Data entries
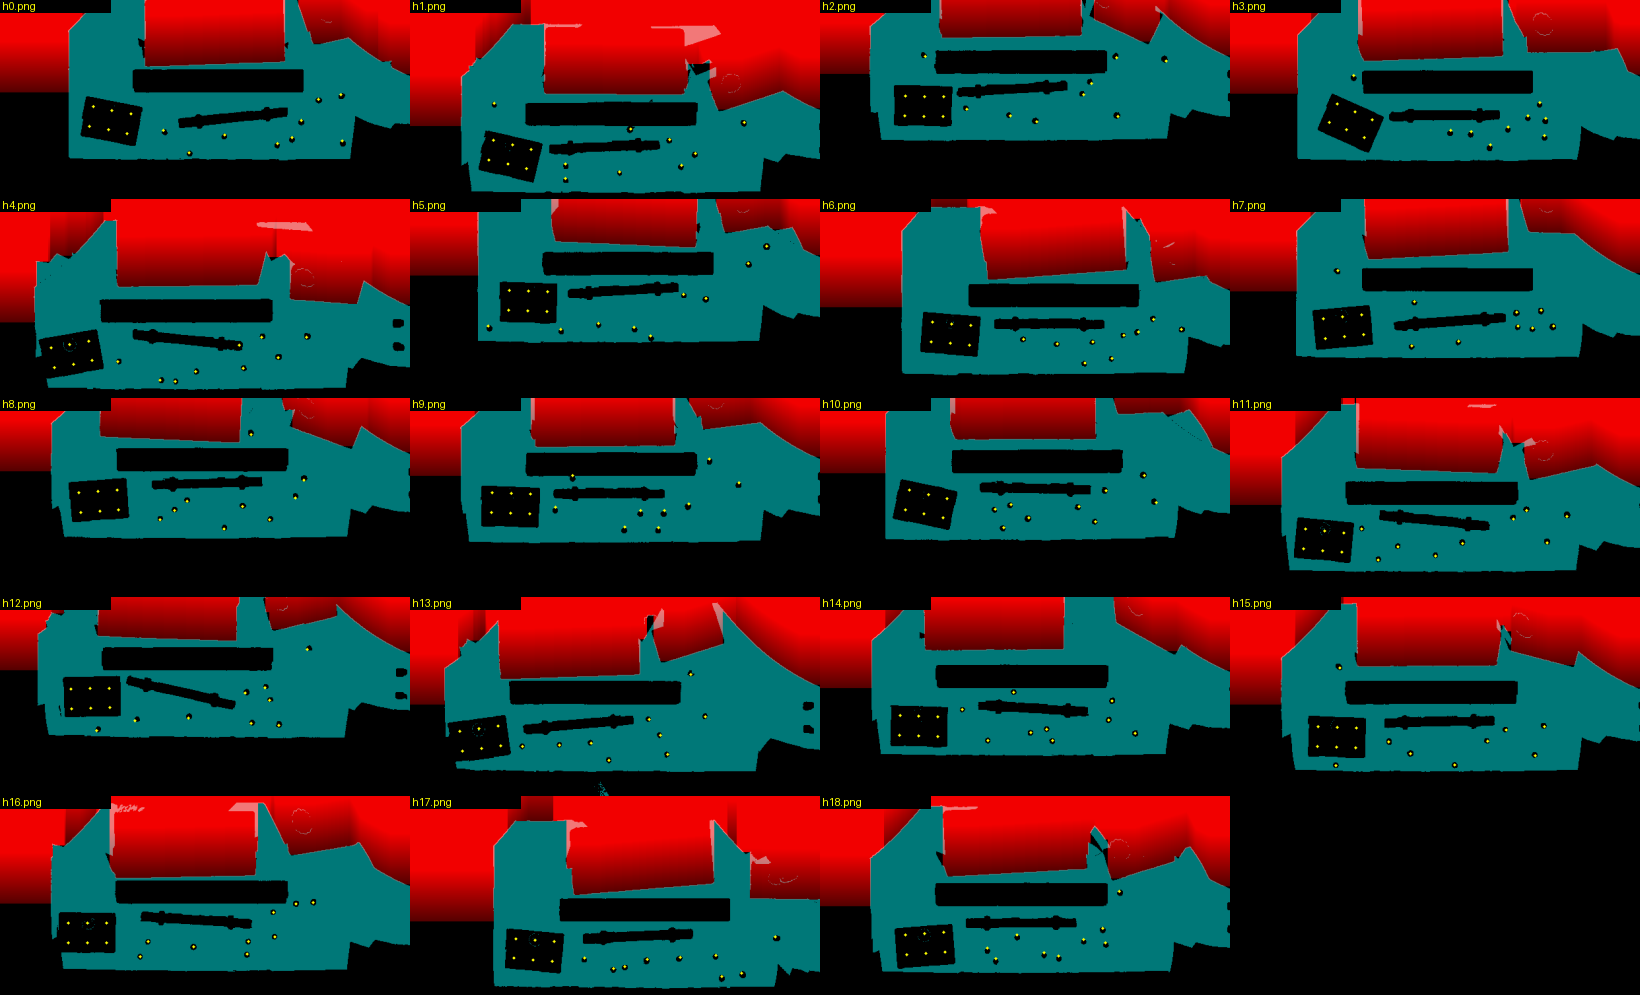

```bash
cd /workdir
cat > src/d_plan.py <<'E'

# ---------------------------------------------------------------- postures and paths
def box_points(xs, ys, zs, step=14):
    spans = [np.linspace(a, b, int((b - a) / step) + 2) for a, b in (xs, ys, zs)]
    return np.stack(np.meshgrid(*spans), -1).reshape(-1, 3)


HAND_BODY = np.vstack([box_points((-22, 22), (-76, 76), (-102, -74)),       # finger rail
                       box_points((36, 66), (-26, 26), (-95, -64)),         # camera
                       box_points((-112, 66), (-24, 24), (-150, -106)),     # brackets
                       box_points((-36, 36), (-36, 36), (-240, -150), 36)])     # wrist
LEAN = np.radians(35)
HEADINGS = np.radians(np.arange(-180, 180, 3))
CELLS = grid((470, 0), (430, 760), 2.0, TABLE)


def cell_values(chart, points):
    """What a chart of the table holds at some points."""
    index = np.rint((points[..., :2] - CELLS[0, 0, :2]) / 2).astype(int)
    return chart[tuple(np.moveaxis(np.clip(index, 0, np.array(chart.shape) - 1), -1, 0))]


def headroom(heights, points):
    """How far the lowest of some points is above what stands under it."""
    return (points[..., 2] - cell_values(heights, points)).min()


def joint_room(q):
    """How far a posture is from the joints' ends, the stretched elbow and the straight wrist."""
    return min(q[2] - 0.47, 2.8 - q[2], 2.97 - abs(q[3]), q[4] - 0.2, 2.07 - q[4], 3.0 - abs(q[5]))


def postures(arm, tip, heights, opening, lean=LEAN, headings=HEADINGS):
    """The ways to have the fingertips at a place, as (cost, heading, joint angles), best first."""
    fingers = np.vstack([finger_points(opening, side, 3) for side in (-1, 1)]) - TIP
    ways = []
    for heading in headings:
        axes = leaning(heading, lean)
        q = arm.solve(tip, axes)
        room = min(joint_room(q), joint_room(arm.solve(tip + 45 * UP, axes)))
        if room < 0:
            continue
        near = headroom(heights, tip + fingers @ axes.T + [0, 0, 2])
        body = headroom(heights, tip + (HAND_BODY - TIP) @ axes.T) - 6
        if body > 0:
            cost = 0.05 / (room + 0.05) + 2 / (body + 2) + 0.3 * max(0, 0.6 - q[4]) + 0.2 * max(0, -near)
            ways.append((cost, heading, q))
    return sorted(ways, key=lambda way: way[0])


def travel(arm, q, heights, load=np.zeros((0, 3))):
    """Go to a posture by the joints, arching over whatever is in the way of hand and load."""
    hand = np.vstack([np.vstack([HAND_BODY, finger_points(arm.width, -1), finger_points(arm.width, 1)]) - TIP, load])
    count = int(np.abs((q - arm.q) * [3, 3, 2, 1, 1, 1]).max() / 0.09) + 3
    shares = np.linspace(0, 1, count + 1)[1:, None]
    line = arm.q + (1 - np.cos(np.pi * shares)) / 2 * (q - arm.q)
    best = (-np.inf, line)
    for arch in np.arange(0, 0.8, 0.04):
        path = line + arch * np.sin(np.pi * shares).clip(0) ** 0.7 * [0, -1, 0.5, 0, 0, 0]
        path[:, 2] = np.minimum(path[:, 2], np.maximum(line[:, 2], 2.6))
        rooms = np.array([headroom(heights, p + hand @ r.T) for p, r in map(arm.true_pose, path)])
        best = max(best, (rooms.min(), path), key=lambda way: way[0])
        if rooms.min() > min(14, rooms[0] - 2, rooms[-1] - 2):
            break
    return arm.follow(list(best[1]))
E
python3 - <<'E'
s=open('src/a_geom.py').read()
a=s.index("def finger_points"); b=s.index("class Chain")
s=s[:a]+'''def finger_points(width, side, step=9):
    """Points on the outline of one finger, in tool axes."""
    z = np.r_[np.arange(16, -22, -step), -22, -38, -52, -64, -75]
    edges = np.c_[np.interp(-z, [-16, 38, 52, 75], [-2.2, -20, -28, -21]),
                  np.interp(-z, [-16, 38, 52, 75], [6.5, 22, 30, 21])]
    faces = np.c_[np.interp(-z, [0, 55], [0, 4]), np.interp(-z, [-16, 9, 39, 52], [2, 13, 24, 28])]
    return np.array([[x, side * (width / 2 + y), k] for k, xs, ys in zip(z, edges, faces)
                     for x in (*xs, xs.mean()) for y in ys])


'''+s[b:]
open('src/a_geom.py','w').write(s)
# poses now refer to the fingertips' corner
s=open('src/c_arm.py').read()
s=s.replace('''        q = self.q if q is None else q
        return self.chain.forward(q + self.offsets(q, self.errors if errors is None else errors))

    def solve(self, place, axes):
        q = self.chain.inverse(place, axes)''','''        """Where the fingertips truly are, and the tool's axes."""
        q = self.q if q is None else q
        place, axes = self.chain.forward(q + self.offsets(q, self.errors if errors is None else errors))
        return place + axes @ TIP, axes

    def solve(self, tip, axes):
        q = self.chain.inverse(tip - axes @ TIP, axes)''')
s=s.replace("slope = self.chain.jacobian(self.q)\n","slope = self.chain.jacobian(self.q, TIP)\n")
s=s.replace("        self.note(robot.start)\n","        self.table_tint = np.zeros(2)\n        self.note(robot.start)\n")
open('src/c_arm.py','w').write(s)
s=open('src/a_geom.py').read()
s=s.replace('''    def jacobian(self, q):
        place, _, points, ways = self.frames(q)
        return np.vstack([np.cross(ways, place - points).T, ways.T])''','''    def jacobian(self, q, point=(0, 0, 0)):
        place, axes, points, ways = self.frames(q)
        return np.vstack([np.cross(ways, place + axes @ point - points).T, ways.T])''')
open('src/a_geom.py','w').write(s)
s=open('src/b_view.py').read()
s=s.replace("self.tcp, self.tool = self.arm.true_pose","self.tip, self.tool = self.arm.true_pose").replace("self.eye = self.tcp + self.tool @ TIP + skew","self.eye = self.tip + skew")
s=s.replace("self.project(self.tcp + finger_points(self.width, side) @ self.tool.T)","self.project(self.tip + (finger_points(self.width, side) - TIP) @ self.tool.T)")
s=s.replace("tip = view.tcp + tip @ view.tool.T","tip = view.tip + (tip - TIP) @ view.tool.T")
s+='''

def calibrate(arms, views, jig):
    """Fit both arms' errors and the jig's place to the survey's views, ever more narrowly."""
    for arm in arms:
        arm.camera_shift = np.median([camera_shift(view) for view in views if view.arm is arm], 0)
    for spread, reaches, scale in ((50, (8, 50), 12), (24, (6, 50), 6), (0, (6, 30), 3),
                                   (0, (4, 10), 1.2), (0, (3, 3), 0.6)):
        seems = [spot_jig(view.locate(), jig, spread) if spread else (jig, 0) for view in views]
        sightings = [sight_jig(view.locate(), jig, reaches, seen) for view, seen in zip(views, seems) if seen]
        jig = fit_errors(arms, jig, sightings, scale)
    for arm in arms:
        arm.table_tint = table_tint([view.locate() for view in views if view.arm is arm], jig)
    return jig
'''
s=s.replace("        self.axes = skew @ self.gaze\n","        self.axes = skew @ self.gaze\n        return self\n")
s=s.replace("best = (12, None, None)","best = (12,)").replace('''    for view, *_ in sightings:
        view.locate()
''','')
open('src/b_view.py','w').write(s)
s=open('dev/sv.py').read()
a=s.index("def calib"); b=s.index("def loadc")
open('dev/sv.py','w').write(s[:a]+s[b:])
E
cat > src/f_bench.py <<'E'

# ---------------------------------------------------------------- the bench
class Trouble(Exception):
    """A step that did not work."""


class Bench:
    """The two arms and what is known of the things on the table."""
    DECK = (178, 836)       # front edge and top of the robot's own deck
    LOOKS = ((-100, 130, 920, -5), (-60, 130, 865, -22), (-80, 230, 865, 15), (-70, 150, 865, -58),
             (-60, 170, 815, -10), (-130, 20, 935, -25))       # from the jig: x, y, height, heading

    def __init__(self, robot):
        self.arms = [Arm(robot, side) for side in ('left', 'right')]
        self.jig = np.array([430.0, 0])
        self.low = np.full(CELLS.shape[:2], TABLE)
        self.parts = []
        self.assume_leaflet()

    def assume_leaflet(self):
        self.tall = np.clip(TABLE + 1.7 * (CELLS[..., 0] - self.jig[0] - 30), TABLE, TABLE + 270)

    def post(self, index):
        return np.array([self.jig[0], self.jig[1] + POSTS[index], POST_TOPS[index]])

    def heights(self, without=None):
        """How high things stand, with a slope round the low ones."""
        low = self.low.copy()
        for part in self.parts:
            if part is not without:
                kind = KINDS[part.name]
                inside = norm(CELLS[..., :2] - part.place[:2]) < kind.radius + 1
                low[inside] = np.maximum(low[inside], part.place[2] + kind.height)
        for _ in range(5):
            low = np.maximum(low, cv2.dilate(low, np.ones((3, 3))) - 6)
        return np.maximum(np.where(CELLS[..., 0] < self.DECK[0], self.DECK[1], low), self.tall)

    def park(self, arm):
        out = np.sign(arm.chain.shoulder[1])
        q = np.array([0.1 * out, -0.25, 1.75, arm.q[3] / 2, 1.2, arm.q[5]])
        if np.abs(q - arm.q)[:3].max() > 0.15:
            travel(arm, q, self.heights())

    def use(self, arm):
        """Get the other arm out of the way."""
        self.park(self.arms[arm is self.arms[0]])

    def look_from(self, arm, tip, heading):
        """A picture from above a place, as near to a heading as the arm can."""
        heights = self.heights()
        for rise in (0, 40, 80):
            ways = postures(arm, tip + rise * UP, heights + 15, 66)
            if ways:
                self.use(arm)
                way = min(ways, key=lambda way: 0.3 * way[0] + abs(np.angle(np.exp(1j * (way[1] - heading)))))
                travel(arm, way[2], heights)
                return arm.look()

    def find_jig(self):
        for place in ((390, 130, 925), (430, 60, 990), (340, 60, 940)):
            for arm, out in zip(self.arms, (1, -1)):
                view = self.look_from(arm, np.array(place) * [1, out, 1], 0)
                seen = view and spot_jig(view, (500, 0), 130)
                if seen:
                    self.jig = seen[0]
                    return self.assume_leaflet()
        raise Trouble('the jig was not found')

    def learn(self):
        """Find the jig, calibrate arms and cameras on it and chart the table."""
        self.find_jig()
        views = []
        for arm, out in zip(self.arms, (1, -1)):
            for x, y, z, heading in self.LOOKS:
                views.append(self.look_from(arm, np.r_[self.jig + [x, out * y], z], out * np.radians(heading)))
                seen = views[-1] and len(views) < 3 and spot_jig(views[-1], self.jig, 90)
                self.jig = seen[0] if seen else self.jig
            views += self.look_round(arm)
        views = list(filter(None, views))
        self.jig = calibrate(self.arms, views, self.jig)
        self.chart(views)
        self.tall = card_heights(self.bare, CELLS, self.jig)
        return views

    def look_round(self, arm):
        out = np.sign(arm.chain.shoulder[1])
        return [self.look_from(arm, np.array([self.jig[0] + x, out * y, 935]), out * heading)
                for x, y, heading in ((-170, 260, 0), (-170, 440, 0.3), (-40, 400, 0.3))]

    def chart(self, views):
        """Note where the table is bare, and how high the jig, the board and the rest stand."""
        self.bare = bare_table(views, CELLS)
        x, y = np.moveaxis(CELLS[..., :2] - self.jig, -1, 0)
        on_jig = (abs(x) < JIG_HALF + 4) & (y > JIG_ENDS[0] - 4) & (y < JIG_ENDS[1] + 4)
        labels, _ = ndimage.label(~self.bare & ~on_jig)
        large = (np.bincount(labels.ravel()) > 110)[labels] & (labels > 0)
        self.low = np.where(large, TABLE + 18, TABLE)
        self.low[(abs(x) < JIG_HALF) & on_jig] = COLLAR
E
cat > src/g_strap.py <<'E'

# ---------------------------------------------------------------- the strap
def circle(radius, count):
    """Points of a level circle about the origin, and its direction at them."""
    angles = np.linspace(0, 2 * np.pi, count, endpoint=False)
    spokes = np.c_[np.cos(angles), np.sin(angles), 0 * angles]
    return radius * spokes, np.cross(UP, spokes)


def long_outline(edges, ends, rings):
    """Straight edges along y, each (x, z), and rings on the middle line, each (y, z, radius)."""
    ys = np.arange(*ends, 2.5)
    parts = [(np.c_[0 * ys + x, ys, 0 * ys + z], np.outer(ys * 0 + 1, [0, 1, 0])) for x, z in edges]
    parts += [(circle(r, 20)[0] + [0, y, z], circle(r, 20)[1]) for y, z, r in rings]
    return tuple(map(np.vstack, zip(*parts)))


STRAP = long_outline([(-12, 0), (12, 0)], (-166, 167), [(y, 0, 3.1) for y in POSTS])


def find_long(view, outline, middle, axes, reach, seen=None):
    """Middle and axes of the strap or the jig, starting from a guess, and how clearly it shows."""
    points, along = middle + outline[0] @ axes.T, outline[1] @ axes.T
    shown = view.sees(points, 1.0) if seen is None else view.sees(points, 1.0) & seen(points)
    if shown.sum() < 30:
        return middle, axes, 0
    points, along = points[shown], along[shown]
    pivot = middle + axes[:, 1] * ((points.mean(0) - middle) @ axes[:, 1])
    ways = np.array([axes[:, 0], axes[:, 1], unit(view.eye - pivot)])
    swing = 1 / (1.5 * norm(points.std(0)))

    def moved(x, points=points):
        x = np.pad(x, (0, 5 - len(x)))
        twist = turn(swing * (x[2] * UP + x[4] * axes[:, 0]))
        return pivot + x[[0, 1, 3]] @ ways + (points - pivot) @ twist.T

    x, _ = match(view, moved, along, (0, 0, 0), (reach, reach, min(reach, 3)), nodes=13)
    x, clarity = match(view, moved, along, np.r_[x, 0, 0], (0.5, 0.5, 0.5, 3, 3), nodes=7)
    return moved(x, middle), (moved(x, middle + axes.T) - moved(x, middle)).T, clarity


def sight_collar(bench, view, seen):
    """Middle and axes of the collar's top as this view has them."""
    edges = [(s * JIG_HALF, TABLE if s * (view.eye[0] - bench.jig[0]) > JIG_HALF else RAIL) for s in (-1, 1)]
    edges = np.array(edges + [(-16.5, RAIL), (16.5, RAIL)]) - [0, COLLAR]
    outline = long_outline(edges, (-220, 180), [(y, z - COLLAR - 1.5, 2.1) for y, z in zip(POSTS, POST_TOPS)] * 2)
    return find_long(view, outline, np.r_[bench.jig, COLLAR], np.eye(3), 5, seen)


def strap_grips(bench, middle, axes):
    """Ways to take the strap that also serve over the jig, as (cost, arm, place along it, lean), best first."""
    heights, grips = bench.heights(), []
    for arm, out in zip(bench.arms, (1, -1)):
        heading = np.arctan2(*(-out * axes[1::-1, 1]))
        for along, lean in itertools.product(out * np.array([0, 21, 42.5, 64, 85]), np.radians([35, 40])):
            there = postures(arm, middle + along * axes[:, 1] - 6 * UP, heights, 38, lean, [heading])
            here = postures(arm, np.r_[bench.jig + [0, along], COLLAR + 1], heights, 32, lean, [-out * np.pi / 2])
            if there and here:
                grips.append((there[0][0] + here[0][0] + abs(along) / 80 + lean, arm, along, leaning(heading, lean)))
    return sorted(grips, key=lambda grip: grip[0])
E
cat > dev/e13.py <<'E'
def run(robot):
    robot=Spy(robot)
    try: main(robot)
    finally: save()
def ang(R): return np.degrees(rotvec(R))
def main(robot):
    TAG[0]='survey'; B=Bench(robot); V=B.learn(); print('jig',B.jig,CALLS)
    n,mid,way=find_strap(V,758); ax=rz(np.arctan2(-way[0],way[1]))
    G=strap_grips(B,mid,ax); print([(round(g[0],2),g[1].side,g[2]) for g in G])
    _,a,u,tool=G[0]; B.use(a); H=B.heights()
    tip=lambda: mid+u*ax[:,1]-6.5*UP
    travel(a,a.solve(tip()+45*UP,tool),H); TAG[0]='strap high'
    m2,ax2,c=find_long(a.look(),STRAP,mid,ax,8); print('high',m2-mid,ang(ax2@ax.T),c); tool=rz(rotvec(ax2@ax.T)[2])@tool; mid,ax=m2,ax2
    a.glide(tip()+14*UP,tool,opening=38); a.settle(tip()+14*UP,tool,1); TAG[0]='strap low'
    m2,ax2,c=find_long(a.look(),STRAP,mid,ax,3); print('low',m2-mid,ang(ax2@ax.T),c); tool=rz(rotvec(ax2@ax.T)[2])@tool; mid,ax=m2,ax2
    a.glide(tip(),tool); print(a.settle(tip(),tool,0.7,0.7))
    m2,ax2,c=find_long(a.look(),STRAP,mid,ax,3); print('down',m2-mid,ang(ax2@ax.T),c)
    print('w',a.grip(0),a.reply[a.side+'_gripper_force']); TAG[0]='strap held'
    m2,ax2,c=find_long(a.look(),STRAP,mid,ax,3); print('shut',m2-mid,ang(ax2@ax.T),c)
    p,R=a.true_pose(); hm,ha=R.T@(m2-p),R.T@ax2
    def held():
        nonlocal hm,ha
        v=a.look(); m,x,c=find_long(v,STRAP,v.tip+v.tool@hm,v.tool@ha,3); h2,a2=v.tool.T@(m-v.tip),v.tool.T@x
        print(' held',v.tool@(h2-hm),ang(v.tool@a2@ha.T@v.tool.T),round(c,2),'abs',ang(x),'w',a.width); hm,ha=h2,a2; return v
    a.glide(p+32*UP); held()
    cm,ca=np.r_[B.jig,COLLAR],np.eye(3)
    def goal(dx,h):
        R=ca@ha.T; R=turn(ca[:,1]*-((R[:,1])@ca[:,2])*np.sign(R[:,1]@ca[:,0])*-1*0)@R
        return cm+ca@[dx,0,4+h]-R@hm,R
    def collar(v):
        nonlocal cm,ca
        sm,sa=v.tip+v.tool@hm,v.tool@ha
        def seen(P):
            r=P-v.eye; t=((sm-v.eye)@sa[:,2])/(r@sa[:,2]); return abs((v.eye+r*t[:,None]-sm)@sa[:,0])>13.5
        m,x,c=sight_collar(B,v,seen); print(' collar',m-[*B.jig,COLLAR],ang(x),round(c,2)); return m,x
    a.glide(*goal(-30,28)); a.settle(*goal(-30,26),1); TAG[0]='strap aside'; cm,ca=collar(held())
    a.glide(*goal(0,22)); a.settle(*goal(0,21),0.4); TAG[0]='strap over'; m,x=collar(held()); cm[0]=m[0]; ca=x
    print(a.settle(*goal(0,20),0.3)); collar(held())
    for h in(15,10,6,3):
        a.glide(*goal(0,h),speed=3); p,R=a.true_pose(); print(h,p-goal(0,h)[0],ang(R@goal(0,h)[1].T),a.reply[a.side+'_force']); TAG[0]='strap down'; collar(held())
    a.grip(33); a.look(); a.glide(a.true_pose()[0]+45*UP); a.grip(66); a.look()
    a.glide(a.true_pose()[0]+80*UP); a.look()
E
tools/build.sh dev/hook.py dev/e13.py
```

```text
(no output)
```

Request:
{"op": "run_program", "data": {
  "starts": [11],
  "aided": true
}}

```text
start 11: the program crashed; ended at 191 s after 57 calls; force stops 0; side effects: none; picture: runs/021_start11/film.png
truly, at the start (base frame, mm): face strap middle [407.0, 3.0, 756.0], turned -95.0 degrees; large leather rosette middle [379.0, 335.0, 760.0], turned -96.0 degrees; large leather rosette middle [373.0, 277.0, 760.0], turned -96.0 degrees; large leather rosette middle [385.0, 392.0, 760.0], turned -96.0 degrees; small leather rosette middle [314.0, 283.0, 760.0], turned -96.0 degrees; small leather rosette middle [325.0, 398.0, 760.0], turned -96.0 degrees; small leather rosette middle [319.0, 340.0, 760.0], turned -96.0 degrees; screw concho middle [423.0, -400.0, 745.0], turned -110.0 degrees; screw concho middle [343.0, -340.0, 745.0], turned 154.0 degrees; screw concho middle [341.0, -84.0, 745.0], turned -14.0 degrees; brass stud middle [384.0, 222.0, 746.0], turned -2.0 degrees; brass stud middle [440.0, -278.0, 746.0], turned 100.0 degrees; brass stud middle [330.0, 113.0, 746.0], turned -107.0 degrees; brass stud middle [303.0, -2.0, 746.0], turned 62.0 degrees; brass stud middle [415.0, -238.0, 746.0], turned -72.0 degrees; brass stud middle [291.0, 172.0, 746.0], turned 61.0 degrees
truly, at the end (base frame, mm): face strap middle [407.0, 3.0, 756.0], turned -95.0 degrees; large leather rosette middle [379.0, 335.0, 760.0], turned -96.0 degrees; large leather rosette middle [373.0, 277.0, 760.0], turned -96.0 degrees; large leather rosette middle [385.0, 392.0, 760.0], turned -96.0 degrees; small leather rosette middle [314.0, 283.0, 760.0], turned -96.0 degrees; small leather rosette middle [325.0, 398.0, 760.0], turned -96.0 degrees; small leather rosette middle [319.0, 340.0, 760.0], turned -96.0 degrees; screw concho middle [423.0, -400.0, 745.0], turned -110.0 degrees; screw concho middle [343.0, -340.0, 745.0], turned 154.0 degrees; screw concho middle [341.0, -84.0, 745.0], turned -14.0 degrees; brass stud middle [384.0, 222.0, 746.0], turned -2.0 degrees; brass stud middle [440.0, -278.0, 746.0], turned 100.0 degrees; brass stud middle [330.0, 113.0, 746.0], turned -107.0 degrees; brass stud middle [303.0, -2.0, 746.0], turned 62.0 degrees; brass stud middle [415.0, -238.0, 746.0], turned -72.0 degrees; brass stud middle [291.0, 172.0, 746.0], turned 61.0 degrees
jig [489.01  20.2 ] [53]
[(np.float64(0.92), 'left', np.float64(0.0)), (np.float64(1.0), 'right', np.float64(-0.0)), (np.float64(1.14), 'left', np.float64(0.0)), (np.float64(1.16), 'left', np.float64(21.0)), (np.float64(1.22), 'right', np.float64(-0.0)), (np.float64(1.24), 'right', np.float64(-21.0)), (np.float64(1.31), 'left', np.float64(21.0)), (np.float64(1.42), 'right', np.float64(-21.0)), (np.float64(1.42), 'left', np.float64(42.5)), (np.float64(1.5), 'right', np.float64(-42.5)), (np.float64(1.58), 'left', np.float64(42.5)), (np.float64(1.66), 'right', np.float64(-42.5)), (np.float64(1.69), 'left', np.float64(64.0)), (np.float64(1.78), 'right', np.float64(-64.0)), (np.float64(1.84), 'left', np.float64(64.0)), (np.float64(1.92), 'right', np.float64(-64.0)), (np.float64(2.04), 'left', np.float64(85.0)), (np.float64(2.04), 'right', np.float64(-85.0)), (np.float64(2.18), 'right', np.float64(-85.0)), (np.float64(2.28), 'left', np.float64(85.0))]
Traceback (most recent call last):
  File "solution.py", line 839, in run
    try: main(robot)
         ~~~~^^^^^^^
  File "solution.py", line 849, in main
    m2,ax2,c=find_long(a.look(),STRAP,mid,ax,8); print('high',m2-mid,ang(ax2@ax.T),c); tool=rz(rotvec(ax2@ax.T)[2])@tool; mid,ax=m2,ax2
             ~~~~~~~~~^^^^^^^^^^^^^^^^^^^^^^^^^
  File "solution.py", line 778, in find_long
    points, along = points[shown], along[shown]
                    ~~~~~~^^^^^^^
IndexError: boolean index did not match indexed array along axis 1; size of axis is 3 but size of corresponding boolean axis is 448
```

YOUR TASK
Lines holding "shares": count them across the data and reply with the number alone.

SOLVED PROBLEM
3